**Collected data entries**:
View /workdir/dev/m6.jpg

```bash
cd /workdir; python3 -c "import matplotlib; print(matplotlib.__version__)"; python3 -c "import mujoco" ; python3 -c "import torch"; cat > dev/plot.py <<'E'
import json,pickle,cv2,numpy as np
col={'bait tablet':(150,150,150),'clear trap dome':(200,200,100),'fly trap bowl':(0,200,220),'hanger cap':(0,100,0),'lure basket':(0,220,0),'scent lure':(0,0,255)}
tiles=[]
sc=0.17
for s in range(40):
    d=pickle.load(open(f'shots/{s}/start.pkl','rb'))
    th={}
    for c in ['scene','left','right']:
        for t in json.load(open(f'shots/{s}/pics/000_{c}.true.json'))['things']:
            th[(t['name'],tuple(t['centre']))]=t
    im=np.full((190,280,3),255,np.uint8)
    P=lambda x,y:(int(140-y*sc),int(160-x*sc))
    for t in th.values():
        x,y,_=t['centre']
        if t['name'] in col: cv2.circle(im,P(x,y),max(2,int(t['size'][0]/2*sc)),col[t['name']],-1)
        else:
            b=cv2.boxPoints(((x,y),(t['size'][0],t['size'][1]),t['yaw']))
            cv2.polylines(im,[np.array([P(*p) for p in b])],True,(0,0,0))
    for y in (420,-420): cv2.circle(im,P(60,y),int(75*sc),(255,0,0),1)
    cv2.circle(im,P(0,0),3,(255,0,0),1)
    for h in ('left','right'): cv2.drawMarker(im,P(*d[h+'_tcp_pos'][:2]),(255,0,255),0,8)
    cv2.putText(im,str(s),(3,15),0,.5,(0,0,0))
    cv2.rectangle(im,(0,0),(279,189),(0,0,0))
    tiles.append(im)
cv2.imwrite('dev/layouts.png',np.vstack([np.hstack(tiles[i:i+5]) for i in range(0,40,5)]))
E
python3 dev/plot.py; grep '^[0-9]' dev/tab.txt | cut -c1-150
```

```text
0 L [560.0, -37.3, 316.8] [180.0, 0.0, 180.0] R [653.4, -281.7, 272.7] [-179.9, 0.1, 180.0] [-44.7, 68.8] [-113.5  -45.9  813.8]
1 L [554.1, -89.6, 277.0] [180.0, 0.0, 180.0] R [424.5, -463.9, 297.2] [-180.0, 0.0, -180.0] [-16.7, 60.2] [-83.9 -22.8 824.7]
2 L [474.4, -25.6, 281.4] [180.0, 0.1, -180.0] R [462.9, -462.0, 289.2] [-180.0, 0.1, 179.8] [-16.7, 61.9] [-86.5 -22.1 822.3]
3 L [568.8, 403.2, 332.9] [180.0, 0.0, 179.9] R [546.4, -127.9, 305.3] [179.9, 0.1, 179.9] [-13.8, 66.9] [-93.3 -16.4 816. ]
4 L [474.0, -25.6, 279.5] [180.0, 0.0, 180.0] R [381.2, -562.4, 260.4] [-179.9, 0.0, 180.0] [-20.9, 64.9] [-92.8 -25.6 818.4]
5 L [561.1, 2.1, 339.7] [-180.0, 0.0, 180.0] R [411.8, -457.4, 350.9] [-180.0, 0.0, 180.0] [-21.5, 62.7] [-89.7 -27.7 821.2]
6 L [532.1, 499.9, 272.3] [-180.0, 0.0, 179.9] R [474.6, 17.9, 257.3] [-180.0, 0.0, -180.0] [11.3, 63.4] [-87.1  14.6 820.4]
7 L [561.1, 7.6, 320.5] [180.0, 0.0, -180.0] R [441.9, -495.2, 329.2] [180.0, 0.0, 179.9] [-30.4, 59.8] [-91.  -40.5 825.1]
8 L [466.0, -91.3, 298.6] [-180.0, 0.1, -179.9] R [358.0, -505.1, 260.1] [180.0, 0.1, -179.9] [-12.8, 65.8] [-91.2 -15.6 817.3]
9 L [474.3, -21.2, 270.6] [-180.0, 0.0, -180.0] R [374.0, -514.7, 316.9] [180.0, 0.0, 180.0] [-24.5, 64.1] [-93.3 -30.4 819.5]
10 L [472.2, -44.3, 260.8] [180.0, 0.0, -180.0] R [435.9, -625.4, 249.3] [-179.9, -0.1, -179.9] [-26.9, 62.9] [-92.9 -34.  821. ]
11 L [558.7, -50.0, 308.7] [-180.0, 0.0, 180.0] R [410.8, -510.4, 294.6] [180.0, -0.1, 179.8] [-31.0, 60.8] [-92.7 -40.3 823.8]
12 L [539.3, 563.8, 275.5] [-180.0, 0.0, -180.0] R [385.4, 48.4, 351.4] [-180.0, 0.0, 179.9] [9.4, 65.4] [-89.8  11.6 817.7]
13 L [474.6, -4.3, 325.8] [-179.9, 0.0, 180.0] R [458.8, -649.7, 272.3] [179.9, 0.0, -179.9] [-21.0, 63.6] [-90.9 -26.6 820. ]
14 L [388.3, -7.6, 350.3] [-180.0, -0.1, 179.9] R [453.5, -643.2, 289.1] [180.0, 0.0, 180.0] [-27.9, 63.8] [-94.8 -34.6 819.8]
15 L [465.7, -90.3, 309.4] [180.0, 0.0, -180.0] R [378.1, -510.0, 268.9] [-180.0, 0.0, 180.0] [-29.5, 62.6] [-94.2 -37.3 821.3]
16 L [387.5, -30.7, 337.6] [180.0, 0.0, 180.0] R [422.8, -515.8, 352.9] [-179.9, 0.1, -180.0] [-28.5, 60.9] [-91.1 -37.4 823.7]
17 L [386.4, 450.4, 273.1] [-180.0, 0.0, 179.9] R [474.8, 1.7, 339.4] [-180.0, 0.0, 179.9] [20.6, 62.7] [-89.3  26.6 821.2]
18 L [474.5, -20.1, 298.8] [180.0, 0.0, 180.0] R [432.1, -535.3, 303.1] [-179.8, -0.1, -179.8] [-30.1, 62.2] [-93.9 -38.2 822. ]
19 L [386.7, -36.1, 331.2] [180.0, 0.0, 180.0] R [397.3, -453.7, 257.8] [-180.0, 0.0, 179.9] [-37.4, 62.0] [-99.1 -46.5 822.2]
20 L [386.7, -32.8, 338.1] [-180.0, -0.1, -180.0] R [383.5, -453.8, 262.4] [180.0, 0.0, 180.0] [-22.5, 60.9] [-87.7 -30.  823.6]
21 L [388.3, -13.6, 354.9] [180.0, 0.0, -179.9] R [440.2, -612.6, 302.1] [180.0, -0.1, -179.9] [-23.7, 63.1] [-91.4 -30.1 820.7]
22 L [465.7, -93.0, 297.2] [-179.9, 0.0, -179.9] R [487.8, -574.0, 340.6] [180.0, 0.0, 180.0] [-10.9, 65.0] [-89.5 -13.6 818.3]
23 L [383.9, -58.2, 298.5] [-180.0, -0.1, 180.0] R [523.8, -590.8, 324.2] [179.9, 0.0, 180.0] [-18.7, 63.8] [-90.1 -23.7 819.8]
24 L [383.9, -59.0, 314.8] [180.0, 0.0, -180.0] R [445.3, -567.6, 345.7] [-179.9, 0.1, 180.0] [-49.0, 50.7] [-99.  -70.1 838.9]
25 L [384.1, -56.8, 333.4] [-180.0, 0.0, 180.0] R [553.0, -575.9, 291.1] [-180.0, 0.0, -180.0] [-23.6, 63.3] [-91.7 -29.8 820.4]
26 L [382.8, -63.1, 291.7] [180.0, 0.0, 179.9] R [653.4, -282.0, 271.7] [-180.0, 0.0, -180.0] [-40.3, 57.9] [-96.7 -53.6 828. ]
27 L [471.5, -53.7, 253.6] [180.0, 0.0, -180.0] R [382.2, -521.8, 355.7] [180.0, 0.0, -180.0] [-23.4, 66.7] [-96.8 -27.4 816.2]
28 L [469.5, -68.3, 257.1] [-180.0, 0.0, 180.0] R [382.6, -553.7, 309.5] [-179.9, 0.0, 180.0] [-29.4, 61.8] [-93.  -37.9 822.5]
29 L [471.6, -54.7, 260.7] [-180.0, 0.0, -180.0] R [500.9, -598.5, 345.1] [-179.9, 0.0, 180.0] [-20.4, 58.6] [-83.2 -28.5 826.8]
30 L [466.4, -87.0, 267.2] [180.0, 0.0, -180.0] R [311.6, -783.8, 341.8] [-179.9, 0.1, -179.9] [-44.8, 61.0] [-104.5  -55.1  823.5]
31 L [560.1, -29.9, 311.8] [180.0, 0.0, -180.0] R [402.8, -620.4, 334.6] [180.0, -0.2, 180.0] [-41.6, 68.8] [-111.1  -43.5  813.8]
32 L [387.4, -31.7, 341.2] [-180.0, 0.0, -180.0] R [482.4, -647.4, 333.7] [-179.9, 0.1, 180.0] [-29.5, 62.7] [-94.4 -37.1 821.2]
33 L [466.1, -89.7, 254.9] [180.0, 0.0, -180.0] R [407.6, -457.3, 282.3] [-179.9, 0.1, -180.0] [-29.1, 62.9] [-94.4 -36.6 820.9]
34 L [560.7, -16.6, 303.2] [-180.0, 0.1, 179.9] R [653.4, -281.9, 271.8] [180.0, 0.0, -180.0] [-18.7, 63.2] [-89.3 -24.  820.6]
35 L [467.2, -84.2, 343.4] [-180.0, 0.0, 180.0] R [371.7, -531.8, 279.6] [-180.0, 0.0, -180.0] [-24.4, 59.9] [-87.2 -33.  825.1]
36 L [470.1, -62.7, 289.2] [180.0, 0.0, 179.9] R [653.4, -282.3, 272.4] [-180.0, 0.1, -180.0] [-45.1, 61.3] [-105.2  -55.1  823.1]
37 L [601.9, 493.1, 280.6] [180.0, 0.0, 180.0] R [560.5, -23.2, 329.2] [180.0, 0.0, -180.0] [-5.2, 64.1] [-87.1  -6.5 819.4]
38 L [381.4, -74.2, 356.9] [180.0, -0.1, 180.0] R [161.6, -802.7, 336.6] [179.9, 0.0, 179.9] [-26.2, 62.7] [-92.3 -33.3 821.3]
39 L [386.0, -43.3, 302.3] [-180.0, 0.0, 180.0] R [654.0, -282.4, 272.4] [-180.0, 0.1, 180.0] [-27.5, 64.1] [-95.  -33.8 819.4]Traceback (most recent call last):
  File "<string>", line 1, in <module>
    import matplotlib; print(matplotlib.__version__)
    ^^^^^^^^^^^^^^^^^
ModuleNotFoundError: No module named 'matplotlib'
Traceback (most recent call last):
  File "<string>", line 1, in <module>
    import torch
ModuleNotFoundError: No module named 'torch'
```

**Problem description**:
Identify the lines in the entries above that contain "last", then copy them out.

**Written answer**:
39 L [386.0, -43.3, 302.3] [-180.0, 0.0, 180.0] R [654.0, -282.4, 272.4] [-180.0, 0.1, 180.0] [-27.5, 64.1] [-95.  -33.8 819.4]Traceback (most recent call last):
Traceback (most recent call last):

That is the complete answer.